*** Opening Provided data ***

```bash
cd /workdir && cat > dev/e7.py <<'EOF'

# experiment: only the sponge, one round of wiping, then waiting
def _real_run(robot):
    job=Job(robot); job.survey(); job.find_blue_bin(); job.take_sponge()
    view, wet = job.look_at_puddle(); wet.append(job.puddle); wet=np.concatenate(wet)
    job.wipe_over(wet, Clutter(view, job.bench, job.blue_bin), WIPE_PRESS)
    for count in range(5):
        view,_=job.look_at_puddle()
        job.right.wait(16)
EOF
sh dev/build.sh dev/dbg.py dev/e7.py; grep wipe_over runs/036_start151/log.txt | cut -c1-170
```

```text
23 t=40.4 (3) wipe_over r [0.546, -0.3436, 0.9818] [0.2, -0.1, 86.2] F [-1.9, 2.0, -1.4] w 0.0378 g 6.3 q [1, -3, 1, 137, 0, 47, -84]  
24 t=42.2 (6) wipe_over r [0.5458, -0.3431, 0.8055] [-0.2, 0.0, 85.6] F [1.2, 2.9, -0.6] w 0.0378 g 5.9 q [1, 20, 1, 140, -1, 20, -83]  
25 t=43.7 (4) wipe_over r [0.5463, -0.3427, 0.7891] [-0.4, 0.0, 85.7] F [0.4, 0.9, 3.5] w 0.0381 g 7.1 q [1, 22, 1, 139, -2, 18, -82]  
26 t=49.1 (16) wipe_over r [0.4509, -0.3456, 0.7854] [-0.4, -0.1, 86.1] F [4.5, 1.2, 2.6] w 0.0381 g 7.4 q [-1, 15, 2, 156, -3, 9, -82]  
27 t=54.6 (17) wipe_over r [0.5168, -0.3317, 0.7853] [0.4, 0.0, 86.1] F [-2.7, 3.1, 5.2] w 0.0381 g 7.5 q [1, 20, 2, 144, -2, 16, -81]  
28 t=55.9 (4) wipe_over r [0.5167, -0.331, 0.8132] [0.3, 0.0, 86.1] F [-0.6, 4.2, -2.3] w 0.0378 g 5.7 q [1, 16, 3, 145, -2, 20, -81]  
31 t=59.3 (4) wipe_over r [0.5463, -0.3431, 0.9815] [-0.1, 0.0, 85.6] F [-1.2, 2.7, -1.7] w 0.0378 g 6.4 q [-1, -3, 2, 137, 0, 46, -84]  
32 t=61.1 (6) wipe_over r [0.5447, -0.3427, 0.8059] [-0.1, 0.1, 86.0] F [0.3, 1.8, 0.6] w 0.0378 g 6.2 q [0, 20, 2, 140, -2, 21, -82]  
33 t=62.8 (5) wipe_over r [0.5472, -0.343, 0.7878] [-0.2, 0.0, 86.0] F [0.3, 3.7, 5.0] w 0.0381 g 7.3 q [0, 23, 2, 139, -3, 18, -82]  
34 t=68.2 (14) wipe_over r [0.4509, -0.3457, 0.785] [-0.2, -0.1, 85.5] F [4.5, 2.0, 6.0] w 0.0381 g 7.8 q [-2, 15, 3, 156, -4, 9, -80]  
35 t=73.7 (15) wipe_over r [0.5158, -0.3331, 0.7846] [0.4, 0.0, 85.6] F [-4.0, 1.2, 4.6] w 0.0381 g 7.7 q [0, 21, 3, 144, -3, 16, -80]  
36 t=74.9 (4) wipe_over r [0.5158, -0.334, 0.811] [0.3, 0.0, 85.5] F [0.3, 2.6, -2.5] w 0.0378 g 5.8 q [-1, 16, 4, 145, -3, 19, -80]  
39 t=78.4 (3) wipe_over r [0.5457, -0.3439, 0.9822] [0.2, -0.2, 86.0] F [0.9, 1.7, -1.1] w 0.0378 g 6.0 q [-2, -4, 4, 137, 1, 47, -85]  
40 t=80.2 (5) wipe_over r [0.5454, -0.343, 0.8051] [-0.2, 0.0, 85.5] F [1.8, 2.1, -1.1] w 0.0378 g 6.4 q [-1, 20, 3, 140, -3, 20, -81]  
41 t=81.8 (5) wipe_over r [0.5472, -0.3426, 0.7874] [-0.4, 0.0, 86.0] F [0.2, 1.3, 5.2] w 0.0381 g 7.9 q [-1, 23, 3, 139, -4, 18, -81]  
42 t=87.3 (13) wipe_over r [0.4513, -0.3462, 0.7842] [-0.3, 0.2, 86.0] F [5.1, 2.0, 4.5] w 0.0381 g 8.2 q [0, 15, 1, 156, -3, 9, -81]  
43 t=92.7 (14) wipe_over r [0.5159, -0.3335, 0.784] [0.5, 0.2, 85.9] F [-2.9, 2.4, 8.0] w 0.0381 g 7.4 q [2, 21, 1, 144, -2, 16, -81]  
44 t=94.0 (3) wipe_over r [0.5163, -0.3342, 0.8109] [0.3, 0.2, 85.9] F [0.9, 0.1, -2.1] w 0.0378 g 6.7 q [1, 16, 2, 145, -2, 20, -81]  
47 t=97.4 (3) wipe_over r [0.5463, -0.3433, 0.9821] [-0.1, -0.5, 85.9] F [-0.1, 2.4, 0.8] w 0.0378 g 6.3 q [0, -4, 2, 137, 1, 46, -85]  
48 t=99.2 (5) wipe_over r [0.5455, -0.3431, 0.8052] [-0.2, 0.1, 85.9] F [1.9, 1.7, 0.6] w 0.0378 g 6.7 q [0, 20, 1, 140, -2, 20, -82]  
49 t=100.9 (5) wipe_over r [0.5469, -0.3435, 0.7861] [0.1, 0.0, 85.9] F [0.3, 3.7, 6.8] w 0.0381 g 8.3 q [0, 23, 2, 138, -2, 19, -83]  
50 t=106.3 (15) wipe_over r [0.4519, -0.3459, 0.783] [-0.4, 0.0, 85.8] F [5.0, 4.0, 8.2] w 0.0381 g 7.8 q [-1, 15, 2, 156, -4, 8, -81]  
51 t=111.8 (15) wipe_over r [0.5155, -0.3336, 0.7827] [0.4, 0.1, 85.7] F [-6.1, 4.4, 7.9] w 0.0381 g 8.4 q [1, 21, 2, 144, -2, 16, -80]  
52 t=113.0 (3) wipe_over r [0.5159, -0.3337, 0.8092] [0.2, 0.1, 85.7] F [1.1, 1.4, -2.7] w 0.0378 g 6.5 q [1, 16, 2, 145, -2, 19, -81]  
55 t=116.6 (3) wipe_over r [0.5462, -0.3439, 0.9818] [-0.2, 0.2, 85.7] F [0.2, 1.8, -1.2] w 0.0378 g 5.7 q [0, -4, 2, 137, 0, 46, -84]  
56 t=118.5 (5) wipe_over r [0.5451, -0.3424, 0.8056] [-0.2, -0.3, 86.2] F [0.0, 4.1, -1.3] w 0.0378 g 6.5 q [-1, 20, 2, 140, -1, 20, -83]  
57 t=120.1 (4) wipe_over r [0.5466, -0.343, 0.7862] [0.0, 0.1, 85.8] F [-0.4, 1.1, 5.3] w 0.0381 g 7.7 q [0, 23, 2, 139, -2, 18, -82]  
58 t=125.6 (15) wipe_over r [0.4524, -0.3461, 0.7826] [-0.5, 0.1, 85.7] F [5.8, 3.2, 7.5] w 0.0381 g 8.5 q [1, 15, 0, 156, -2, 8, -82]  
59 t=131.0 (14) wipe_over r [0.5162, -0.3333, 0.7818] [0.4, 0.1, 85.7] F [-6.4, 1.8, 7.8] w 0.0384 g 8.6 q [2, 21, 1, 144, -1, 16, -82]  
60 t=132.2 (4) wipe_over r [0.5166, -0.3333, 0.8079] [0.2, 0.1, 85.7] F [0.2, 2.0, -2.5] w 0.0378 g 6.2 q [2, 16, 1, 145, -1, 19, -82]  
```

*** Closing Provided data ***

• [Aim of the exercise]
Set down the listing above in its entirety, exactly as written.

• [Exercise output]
```bash
cd /workdir && cat > dev/e7.py <<'EOF'

# experiment: only the sponge, one round of wiping, then waiting
def _real_run(robot):
    job=Job(robot); job.survey(); job.find_blue_bin(); job.take_sponge()
    view, wet = job.look_at_puddle(); wet.append(job.puddle); wet=np.concatenate(wet)
    job.wipe_over(wet, Clutter(view, job.bench, job.blue_bin), WIPE_PRESS)
    for count in range(5):
        view,_=job.look_at_puddle()
        job.right.wait(16)
EOF
sh dev/build.sh dev/dbg.py dev/e7.py; grep wipe_over runs/036_start151/log.txt | cut -c1-170
```

```text
23 t=40.4 (3) wipe_over r [0.546, -0.3436, 0.9818] [0.2, -0.1, 86.2] F [-1.9, 2.0, -1.4] w 0.0378 g 6.3 q [1, -3, 1, 137, 0, 47, -84]  
24 t=42.2 (6) wipe_over r [0.5458, -0.3431, 0.8055] [-0.2, 0.0, 85.6] F [1.2, 2.9, -0.6] w 0.0378 g 5.9 q [1, 20, 1, 140, -1, 20, -83]  
25 t=43.7 (4) wipe_over r [0.5463, -0.3427, 0.7891] [-0.4, 0.0, 85.7] F [0.4, 0.9, 3.5] w 0.0381 g 7.1 q [1, 22, 1, 139, -2, 18, -82]  
26 t=49.1 (16) wipe_over r [0.4509, -0.3456, 0.7854] [-0.4, -0.1, 86.1] F [4.5, 1.2, 2.6] w 0.0381 g 7.4 q [-1, 15, 2, 156, -3, 9, -82]  
27 t=54.6 (17) wipe_over r [0.5168, -0.3317, 0.7853] [0.4, 0.0, 86.1] F [-2.7, 3.1, 5.2] w 0.0381 g 7.5 q [1, 20, 2, 144, -2, 16, -81]  
28 t=55.9 (4) wipe_over r [0.5167, -0.331, 0.8132] [0.3, 0.0, 86.1] F [-0.6, 4.2, -2.3] w 0.0378 g 5.7 q [1, 16, 3, 145, -2, 20, -81]  
31 t=59.3 (4) wipe_over r [0.5463, -0.3431, 0.9815] [-0.1, 0.0, 85.6] F [-1.2, 2.7, -1.7] w 0.0378 g 6.4 q [-1, -3, 2, 137, 0, 46, -84]  
32 t=61.1 (6) wipe_over r [0.5447, -0.3427, 0.8059] [-0.1, 0.1, 86.0] F [0.3, 1.8, 0.6] w 0.0378 g 6.2 q [0, 20, 2, 140, -2, 21, -82]  
33 t=62.8 (5) wipe_over r [0.5472, -0.343, 0.7878] [-0.2, 0.0, 86.0] F [0.3, 3.7, 5.0] w 0.0381 g 7.3 q [0, 23, 2, 139, -3, 18, -82]  
34 t=68.2 (14) wipe_over r [0.4509, -0.3457, 0.785] [-0.2, -0.1, 85.5] F [4.5, 2.0, 6.0] w 0.0381 g 7.8 q [-2, 15, 3, 156, -4, 9, -80]  
35 t=73.7 (15) wipe_over r [0.5158, -0.3331, 0.7846] [0.4, 0.0, 85.6] F [-4.0, 1.2, 4.6] w 0.0381 g 7.7 q [0, 21, 3, 144, -3, 16, -80]  
36 t=74.9 (4) wipe_over r [0.5158, -0.334, 0.811] [0.3, 0.0, 85.5] F [0.3, 2.6, -2.5] w 0.0378 g 5.8 q [-1, 16, 4, 145, -3, 19, -80]  
39 t=78.4 (3) wipe_over r [0.5457, -0.3439, 0.9822] [0.2, -0.2, 86.0] F [0.9, 1.7, -1.1] w 0.0378 g 6.0 q [-2, -4, 4, 137, 1, 47, -85]  
40 t=80.2 (5) wipe_over r [0.5454, -0.343, 0.8051] [-0.2, 0.0, 85.5] F [1.8, 2.1, -1.1] w 0.0378 g 6.4 q [-1, 20, 3, 140, -3, 20, -81]  
41 t=81.8 (5) wipe_over r [0.5472, -0.3426, 0.7874] [-0.4, 0.0, 86.0] F [0.2, 1.3, 5.2] w 0.0381 g 7.9 q [-1, 23, 3, 139, -4, 18, -81]  
42 t=87.3 (13) wipe_over r [0.4513, -0.3462, 0.7842] [-0.3, 0.2, 86.0] F [5.1, 2.0, 4.5] w 0.0381 g 8.2 q [0, 15, 1, 156, -3, 9, -81]  
43 t=92.7 (14) wipe_over r [0.5159, -0.3335, 0.784] [0.5, 0.2, 85.9] F [-2.9, 2.4, 8.0] w 0.0381 g 7.4 q [2, 21, 1, 144, -2, 16, -81]  
44 t=94.0 (3) wipe_over r [0.5163, -0.3342, 0.8109] [0.3, 0.2, 85.9] F [0.9, 0.1, -2.1] w 0.0378 g 6.7 q [1, 16, 2, 145, -2, 20, -81]  
47 t=97.4 (3) wipe_over r [0.5463, -0.3433, 0.9821] [-0.1, -0.5, 85.9] F [-0.1, 2.4, 0.8] w 0.0378 g 6.3 q [0, -4, 2, 137, 1, 46, -85]  
48 t=99.2 (5) wipe_over r [0.5455, -0.3431, 0.8052] [-0.2, 0.1, 85.9] F [1.9, 1.7, 0.6] w 0.0378 g 6.7 q [0, 20, 1, 140, -2, 20, -82]  
49 t=100.9 (5) wipe_over r [0.5469, -0.3435, 0.7861] [0.1, 0.0, 85.9] F [0.3, 3.7, 6.8] w 0.0381 g 8.3 q [0, 23, 2, 138, -2, 19, -83]  
50 t=106.3 (15) wipe_over r [0.4519, -0.3459, 0.783] [-0.4, 0.0, 85.8] F [5.0, 4.0, 8.2] w 0.0381 g 7.8 q [-1, 15, 2, 156, -4, 8, -81]  
51 t=111.8 (15) wipe_over r [0.5155, -0.3336, 0.7827] [0.4, 0.1, 85.7] F [-6.1, 4.4, 7.9] w 0.0381 g 8.4 q [1, 21, 2, 144, -2, 16, -80]  
52 t=113.0 (3) wipe_over r [0.5159, -0.3337, 0.8092] [0.2, 0.1, 85.7] F [1.1, 1.4, -2.7] w 0.0378 g 6.5 q [1, 16, 2, 145, -2, 19, -81]  
55 t=116.6 (3) wipe_over r [0.5462, -0.3439, 0.9818] [-0.2, 0.2, 85.7] F [0.2, 1.8, -1.2] w 0.0378 g 5.7 q [0, -4, 2, 137, 0, 46, -84]  
56 t=118.5 (5) wipe_over r [0.5451, -0.3424, 0.8056] [-0.2, -0.3, 86.2] F [0.0, 4.1, -1.3] w 0.0378 g 6.5 q [-1, 20, 2, 140, -1, 20, -83]  
57 t=120.1 (4) wipe_over r [0.5466, -0.343, 0.7862] [0.0, 0.1, 85.8] F [-0.4, 1.1, 5.3] w 0.0381 g 7.7 q [0, 23, 2, 139, -2, 18, -82]  
58 t=125.6 (15) wipe_over r [0.4524, -0.3461, 0.7826] [-0.5, 0.1, 85.7] F [5.8, 3.2, 7.5] w 0.0381 g 8.5 q [1, 15, 0, 156, -2, 8, -82]  
59 t=131.0 (14) wipe_over r [0.5162, -0.3333, 0.7818] [0.4, 0.1, 85.7] F [-6.4, 1.8, 7.8] w 0.0384 g 8.6 q [2, 21, 1, 144, -1, 16, -82]  
60 t=132.2 (4) wipe_over r [0.5166, -0.3333, 0.8079] [0.2, 0.1, 85.7] F [0.2, 2.0, -2.5] w 0.0378 g 6.2 q [2, 16, 1, 145, -1, 19, -82]  
```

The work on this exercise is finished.